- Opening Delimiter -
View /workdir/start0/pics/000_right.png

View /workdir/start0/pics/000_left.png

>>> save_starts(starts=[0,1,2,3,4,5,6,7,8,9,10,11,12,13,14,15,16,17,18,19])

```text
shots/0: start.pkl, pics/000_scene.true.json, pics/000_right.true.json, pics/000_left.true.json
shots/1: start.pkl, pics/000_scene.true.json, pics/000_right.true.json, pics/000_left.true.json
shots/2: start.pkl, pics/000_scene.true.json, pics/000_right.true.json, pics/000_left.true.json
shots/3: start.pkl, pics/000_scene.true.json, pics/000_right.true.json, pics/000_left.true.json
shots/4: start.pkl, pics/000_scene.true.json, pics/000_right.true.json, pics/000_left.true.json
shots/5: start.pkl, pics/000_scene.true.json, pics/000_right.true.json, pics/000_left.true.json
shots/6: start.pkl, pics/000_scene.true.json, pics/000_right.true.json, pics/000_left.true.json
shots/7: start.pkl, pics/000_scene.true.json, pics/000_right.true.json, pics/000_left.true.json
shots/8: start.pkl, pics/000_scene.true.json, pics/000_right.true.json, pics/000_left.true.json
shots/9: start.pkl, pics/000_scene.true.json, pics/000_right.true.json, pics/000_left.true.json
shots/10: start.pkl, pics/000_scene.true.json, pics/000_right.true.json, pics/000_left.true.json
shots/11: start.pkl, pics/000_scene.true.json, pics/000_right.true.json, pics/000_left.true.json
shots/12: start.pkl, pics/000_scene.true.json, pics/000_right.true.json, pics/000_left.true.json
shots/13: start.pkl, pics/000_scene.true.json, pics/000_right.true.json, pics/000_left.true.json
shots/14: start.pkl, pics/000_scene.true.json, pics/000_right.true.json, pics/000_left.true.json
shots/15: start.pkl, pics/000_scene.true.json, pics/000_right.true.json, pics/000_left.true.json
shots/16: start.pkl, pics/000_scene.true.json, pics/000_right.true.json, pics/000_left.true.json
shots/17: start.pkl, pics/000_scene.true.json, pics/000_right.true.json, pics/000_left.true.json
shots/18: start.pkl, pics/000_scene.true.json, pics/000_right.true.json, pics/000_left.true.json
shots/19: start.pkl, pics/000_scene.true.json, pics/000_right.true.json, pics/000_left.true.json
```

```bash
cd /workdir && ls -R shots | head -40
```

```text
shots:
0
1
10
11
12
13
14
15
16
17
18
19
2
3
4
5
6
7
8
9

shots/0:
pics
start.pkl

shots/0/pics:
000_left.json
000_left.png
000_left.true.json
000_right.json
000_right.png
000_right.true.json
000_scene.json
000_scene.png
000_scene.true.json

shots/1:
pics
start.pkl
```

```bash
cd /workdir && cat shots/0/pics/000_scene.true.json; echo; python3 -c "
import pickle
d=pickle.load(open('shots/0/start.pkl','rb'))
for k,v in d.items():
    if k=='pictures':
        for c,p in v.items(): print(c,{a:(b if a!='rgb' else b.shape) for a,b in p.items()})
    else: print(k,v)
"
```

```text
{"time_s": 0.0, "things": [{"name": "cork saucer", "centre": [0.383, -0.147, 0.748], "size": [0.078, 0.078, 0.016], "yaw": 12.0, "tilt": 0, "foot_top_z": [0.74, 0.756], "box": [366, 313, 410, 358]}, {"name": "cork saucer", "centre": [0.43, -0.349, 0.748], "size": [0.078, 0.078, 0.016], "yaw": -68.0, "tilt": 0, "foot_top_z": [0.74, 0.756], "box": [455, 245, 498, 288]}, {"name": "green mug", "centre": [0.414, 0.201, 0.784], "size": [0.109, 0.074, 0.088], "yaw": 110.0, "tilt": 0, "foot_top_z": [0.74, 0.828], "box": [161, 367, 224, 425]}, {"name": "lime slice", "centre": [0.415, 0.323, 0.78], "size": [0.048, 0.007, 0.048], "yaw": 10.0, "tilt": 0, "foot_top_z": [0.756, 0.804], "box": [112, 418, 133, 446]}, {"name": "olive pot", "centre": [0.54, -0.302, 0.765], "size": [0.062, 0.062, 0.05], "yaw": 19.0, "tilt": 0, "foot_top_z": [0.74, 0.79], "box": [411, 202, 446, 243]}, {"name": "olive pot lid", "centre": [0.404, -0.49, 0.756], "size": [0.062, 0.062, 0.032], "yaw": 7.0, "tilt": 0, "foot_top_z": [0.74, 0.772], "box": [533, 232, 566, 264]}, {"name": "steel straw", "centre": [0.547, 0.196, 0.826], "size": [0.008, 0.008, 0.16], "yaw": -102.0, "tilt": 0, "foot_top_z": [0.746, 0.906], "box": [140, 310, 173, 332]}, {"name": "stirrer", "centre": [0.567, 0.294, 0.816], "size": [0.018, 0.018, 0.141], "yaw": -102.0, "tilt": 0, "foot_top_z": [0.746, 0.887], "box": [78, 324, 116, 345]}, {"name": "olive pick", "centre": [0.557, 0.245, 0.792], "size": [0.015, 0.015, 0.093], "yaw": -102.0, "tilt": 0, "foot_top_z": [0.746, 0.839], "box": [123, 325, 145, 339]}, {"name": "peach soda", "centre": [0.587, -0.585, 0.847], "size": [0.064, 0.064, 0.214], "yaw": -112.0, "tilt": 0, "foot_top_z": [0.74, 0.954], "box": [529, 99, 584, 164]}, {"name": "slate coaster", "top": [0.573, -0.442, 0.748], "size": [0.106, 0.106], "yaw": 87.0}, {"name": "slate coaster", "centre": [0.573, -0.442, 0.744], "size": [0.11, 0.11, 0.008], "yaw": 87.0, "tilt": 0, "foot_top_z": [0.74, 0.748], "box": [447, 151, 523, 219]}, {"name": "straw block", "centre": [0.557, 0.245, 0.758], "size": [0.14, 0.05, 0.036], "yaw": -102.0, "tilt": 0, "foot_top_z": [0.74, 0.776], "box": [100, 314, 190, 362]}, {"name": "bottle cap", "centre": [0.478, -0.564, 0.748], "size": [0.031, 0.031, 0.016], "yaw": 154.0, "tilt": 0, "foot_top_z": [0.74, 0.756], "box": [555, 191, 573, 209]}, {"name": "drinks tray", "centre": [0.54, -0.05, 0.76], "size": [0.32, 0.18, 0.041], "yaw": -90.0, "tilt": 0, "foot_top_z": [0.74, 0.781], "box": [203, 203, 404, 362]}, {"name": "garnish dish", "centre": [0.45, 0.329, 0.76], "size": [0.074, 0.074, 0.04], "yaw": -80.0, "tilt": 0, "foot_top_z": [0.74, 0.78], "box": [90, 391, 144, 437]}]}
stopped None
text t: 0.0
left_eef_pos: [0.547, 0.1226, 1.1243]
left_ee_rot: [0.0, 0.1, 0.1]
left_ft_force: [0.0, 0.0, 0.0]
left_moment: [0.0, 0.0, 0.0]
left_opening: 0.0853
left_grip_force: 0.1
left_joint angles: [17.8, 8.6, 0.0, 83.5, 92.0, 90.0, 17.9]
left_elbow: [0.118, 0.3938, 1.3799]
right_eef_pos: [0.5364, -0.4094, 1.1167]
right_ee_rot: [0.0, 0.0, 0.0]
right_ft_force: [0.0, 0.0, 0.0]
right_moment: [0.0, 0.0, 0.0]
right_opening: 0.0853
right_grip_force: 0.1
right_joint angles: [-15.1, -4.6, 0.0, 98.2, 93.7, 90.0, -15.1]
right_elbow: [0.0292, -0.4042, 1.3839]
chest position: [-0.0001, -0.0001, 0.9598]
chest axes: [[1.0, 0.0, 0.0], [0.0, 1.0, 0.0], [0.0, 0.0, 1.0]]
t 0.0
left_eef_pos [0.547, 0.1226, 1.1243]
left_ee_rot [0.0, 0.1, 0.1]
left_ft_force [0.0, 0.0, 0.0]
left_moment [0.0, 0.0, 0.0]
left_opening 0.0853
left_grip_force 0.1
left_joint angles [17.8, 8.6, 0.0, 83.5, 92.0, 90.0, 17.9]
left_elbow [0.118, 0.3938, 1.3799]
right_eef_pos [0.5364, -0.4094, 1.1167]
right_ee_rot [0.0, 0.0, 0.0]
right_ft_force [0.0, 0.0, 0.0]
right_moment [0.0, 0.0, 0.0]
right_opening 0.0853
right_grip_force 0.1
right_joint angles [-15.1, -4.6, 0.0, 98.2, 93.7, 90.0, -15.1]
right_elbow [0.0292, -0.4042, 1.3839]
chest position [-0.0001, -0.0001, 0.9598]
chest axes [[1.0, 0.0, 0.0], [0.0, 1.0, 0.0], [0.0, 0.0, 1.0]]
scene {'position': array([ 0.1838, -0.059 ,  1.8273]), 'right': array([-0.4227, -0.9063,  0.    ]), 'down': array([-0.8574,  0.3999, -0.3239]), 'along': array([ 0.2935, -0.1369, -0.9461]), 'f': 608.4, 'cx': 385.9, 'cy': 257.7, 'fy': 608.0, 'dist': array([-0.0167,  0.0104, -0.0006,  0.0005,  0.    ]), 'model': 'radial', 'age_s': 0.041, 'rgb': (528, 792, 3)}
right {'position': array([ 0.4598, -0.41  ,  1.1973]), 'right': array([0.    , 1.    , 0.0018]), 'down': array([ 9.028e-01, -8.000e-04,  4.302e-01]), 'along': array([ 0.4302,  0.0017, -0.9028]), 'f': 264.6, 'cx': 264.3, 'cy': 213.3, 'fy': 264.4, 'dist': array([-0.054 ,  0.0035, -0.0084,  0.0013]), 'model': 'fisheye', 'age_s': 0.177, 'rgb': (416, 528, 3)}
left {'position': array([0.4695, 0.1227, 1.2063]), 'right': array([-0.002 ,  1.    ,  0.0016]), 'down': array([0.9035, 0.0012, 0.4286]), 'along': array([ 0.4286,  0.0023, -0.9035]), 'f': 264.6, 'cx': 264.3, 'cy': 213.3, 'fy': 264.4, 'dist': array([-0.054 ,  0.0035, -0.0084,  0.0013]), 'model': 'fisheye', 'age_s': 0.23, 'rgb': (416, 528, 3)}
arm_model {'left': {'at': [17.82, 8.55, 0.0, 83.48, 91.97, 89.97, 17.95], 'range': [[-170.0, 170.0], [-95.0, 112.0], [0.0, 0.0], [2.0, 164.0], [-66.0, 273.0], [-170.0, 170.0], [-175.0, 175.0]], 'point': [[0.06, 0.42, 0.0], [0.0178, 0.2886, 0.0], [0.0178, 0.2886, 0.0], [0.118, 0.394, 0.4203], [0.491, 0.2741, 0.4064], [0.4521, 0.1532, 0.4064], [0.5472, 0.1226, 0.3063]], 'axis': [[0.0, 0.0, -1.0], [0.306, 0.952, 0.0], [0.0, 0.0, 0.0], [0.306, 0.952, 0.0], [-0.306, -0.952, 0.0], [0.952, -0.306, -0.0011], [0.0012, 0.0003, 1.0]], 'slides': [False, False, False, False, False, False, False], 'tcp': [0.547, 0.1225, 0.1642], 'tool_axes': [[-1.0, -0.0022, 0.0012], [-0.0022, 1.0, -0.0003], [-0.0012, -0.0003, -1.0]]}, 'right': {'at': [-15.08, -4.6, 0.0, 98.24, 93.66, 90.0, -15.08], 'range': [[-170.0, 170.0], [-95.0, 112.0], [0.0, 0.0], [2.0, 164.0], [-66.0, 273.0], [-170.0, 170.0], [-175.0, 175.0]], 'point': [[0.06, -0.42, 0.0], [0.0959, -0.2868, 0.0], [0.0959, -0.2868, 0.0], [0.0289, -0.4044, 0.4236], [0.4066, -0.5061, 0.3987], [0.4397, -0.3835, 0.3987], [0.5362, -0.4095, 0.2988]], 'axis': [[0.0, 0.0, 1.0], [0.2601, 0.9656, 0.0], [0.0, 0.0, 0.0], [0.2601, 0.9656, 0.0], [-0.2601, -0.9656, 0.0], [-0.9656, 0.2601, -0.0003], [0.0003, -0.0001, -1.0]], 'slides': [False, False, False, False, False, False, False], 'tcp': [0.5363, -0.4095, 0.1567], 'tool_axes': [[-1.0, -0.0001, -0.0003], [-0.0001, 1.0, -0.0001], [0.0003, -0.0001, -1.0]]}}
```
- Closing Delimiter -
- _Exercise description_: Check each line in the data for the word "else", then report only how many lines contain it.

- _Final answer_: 2